Julio suele cambiar nuestro ritmo. Para muchas personas al llegar las vacaciones, disminuyen las responsabilidades o simplemente aparece una sensación de mayor calma. Después de meses de actividad constante, el descanso parece ser justo lo que necesitamos.
Sin embargo, no siempre resulta tan sencillo.
En ocasiones, cuando el movimiento disminuye, comenzamos a notar pensamientos y emociones que habían permanecido en segundo plano. Lo que antes quedaba cubierto por el trabajo, las tareas o la rutina encuentra un espacio para hacerse presente.
Desde la psicología, este fenómeno puede entenderse a través de la evitación experiencial: una tendencia natural a mantenernos ocupados para no entrar en contacto con aquello que nos resulta incómodo. No se trata de una decisión consciente, sino de una forma en la que muchas personas aprenden a enfrentar el malestar.
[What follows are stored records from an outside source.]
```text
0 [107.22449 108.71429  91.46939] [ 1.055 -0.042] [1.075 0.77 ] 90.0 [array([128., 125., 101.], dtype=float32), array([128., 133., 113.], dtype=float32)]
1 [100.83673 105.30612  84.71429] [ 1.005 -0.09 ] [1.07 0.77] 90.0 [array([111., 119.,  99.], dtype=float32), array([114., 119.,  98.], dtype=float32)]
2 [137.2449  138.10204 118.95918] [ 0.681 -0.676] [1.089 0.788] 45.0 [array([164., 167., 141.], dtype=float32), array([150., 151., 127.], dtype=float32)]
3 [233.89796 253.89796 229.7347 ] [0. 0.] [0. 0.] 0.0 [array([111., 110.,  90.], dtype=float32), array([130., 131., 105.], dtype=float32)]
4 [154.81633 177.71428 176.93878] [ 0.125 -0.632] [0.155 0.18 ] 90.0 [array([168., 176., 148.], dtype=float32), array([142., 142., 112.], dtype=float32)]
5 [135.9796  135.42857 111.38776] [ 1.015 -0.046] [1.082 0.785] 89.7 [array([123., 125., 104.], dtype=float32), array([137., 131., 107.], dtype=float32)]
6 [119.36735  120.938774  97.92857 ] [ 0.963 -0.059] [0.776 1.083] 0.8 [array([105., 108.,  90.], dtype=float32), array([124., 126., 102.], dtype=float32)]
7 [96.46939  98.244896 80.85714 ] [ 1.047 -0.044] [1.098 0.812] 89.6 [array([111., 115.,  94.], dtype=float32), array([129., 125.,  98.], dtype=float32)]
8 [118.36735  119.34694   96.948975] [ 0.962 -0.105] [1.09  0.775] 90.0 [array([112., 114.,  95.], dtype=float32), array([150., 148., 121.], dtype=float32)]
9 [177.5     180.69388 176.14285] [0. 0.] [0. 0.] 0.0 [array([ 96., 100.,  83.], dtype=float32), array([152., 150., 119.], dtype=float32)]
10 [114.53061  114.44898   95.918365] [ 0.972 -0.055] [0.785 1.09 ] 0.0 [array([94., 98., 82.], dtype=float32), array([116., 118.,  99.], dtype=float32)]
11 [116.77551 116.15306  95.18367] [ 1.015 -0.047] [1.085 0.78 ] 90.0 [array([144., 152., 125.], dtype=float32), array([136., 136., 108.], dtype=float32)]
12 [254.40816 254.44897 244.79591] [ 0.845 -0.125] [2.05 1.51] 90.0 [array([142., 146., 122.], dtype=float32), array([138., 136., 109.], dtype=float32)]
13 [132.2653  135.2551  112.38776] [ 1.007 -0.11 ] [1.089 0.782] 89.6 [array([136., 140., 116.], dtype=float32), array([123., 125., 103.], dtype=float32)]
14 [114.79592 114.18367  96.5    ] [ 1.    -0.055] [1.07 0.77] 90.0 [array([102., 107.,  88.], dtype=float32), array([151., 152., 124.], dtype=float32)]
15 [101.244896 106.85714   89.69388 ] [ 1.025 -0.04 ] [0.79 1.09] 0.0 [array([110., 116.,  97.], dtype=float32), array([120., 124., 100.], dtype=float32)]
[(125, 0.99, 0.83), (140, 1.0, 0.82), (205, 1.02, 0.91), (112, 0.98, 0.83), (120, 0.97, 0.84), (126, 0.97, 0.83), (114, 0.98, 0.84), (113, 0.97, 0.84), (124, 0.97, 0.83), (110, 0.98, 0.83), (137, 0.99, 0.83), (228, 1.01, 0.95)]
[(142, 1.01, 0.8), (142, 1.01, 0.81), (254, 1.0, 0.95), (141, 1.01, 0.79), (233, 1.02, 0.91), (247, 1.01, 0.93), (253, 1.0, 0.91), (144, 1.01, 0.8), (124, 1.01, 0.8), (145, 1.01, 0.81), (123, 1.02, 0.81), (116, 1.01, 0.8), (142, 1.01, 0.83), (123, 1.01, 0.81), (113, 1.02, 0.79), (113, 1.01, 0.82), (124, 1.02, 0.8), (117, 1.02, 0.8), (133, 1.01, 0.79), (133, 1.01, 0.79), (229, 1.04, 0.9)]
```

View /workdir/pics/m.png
Por su parte, la tanatología nos recuerda que las pausas también forman parte de los procesos de crecimiento. Cuando dejamos de hacer, tenemos la oportunidad de escuchar lo que ocurre en nuestro mundo interior. A veces aparecen preguntas, duelos no resueltos, preocupaciones o emociones que simplemente habían esperado el momento adecuado para ser atendidas.
Por eso, si durante estos días de descanso experimentas cierta inquietud, no significa que algo esté mal contigo. Es posible que simplemente estés encontrando un espacio para reconocer aquello que necesita tu atención.
El verdadero descanso no consiste únicamente en detener el cuerpo, sino también en permitir que la mente y las emociones encuentren un lugar para expresarse. Escucharnos con curiosidad, sin juzgarnos, puede convertirse en el primer paso hacia un mayor bienestar.
Quizá este julio no solo sea una oportunidad para descansar, sino también para reconectar contigo mismo. Porque, a veces, el silencio no representa un vacío; representa el comienzo de una conversación que llevábamos mucho tiempo posponiendo.